Lun 28.05.2012
rosario

CONTRATAPA

Dos mayos

› Por Marcia Bredice

Una fotografía. El me alza en sus brazos y me sostiene como en una silla. Yo sonrío y frunzo el ceño. El ríe a carcajadas. Está flaco, joven. Debe tener unos veintitrés años. Tiene manos de gigante. Rudas, fuertes. Parece ser un mediodía. Él está con ropa de trabajo. No tengo recuerdo de mi padre sin que él esté con ropa de trabajo. Como no recuerdo un solo día haber despertado antes de que él amaneciera. Yo tengo unos diez meses. Me mantengo bastante erguida en la silla de brazos que me tiende mi padre y me muestro segura. Tengo mis brazos abiertos, como volando, sin sujetarme de nada. No hay qué temer.

Otra fotografía. El sujetándome con un solo brazo. Sobre su frente, las antiparras que usaba para soldar. Yo riendo a carcajadas. Pareciera que tengo los ojos transparentes de tan claros. Me miro una y otra vez y no logro comprender cómo fue, cómo es que, cómo pasó tanto. Multipliqué (o, en todo caso, multiplicamos los dos, los tres) treinta veces el tiempo que tenía en esa foto.

Una más. Ahora con ella. Las dos vestidas con tejidos de punto. Las dos mirándonos de frente, riendo. Ella tiene pestañas largas y una polera roja, sobre la que le cae una medalla de plata. Creo recordar la misma medalla cayendo sobre su blusa blanca y, otras veces, sobre su vestido solero. Tiene el cabello corto, el cuello alto y elegante. La miro, encantada. También ella me mira, encantada. Con su mano derecha sostiene mi mano izquierda, como con temor a que pueda caer. Mi mano se cierra debajo de la suya, que pareciera nunca soltarme. Me sujeta con sus dos manos. En todas las fotografías del álbum mi madre me sujeta con sus dos manos. En algunas otras, me abraza, asustadiza, poniéndome a salvo de un peligro que es menos peligro de lo que imagina.

Afuera llueve y es mayo y pesa la niebla sobre el campo. Adentro llueve y es mayo y pesa la nostalgia. En todo caso, allí están las fotografías para aplacarla.

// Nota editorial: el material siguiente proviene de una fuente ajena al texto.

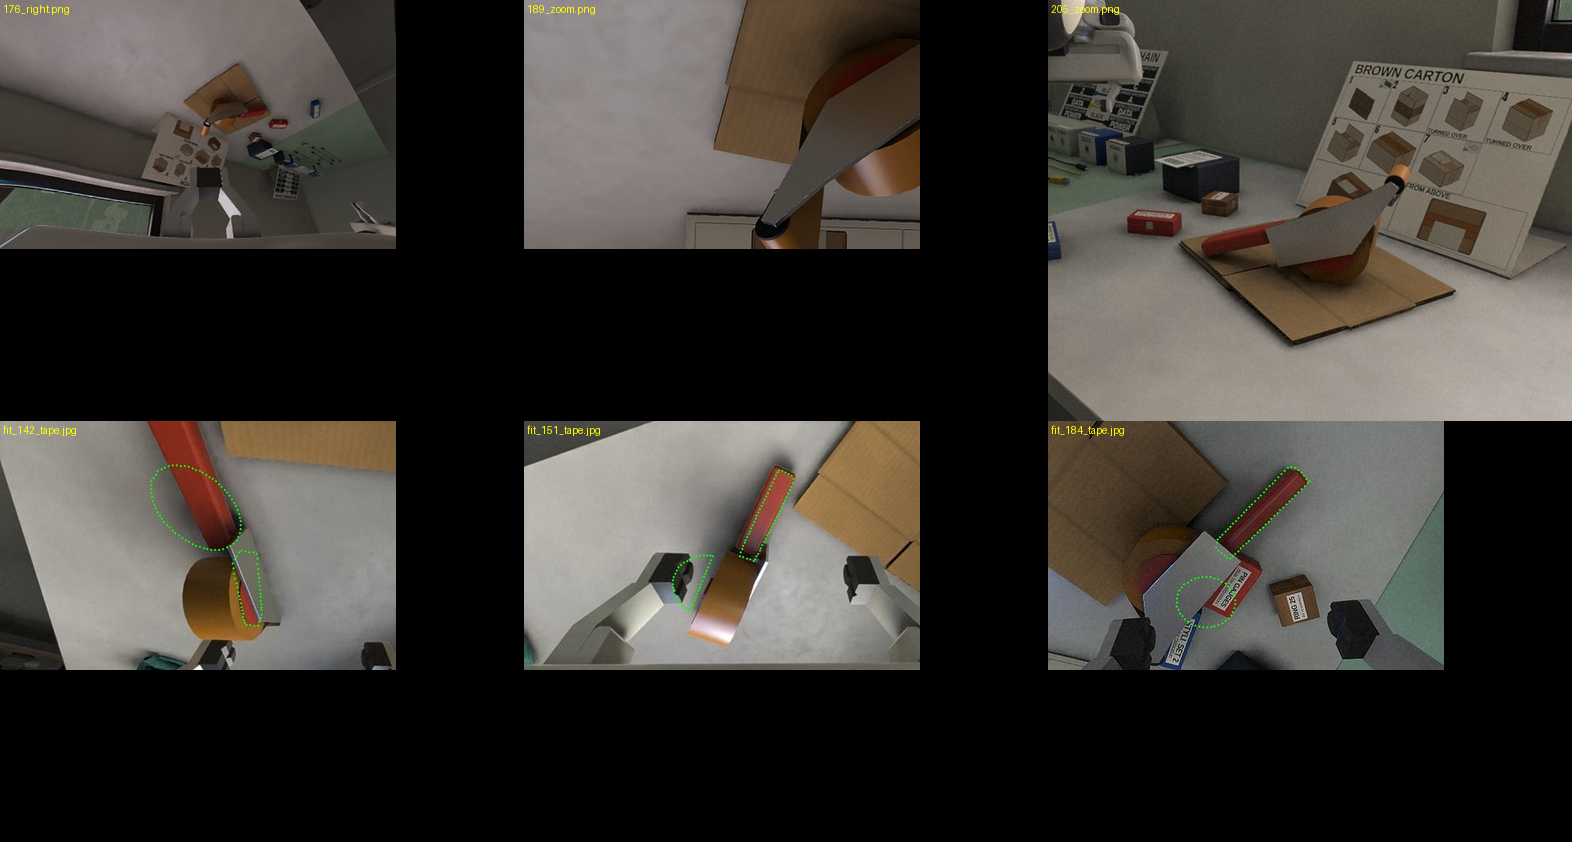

Las de antes, las que se guardaban en álbumes a los que, de vez en cuando, se les sacudía el polvo para hacerles resucitar un pasado insepulto.

Es mayo y de principio a fin, mayo es un mes que sabe a añoranza, a vidrio esmerilado, a lenta procesión que abisma y agiganta.

Pesa la niebla sobre el campo y sobre la ciudad. Allá o acá es lo mismo para retener, apenas un instante, lo mejor de nuestras vidas. Hacerlo pasar de nuevo por la córnea del músculo latente, mirarlo a la distancia, concederle el húmedo silencio del repaso.

El dos cincuenta y ocho es un buen número para dar las gracias. Porque los brazos sostuvieron siempre, abiertos y seguros y la mueca de la risa grabó todos y cada uno de los once mil trescientos quince de los veintiún mil ciento setenta que hoy soplan y celebran sobre el merengue. ¿Quién sabe qué es el tiempo? ¿Quién sabe cómo pasa? ¿Quién puede detenerlo?